Where is my flaw in solving the Misere Nim game

Question

The game is that you have N piles of stones, on each player's turn he must remove at least 1 stone from a pile, and the player who removes the last stone loses.

I wrote out the winner in a dozen or so cases starting with the base case

/*
    stones             | winner  | N | ones 
    ========================================
    {1}                | Second  | 1 |  1   
    {i}, i>1           | First   | 1 |  0
    {1,1}              | First   | 2 |  2
    {1,i}, i>1         | First   | 2 |  1
    {i,j}, i,j>1       | Second  | 2 |  0
    {1,1,1}            | Second  | 3 |  3
    {1,1,i}, i>1       | First   | 3 |  2
    {1,i,j}, i,j>1     | First   | 3 |  1
    {i,j,k}, i,j,k>1   | First   | 3 |  0
    {1,1,1,1}          | First   | 4 |  4
    {1,1,1,i}          | First   | 4 |  3
    {1,1,i,j}, i,j>1   | Second  | 4 |  2
    {1,i,j,k}, i,j,k>1 | First   | 4 |  1
    {i,j,k,m}, ...     | Second  | 4 |  0
*/

and from that I think I deduced a formula

static string GetWinner(int[] piles)
{
    int n = piles.Length, m = piles.Count(stones => stones == 1);
    if(m == n) // one stone per pile
        return n % 2 == 0 ? "First" : "Second";
    // if here, m < n
    return n % 2 == 0 ? (m % 2 == 0 ? "Second" : "First") : "First";
}

but this is failing the test case {2,1,3} which should result in "Second".

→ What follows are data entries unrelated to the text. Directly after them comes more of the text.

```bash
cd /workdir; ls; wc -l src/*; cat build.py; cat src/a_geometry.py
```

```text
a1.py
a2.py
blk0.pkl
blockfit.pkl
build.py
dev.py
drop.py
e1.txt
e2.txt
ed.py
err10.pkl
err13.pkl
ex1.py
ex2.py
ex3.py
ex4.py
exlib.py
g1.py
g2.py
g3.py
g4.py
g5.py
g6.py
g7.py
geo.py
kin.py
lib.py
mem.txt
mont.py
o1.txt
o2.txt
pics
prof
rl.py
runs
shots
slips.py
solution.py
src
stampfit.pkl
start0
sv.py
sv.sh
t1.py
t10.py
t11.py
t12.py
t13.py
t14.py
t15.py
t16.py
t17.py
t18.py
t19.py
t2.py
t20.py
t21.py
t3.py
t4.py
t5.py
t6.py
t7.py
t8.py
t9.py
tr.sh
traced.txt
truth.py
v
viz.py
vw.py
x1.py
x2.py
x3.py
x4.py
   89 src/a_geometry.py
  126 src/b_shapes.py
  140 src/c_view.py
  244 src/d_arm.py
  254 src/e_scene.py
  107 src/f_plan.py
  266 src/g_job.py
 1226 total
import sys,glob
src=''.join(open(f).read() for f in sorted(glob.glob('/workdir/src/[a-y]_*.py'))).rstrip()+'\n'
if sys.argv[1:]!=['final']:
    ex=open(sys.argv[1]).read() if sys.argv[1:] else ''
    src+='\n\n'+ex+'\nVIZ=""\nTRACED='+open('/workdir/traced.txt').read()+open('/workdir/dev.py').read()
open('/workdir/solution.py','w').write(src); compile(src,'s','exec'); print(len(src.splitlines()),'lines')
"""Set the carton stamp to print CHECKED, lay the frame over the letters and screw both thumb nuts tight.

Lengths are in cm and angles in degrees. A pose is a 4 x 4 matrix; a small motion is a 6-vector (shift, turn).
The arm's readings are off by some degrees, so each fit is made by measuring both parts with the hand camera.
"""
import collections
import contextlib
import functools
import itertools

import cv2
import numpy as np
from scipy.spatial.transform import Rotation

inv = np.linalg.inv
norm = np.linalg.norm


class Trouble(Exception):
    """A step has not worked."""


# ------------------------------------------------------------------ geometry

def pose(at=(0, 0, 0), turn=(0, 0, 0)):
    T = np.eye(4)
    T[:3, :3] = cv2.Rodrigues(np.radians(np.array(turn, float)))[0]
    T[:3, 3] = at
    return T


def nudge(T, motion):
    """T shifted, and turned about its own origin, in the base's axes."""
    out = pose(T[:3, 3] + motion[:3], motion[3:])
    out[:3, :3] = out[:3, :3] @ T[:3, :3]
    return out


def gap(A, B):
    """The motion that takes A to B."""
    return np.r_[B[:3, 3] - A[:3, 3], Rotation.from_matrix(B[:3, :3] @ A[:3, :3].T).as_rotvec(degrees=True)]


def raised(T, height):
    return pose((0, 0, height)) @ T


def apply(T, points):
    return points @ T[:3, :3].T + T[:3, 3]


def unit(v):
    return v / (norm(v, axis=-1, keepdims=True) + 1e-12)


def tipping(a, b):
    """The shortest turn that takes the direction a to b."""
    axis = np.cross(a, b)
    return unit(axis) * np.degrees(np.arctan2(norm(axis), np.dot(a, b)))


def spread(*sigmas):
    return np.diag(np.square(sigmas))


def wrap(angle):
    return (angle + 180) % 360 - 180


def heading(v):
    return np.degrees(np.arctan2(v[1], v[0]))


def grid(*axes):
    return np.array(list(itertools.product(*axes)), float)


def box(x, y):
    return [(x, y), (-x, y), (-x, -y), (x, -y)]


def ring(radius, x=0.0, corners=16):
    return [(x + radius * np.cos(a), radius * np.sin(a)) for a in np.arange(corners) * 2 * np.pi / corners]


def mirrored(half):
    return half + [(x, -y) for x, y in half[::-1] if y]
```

I try to use the following fact.

• Any number of stones in a pile that is greater than 2 would give the same results if it were 2. The reason is because if it's greater than 2 and the player doesn't shrink the pile to 1 on that turn then the player has basically give his opponent the turn.

However, there might be something I'm wrong about ..

Answer 1

I think your following statement is off:

Any number of stones in a pile that is greater than 2 would give the same results if it were 2

If the state is {1,2,2} The first player can win by removing the 1 stone. If the state is {1,2,3} the first player cannot win. So there is a difference between if the number of stones is 2 or 3.

because if it's greater than 2 and the player doesn't shrink the pile to 1 on that turn then the player has basically give his opponent the turn.

This is correct, except that it is sometimes 'desirable' to give the turn to the other player, i.e. passing the turn.

The optimal strategy has to do with the XOR of the number of items in each pile in binary representation. See https://en.wikipedia.org/wiki/Nim for the optimal solution and details.

Answer 2

I can not deeply understand the math behind the answer, but after some research and optimisation, this is the solution I came up with for python3:

from functools import reduce

def misereNim(s):
    if(max(s)==1):
        return "First" if (len(s) % 2 ==0) else "Second"
    else:
        xor = reduce((lambda x, y: x ^ y), s)
        return "Second" if xor == 0 else "First"

if __name__ == '__main__':

    s = [9, 8, 4, 4, 4, 7]

    result = misereNim(s)
    print(result)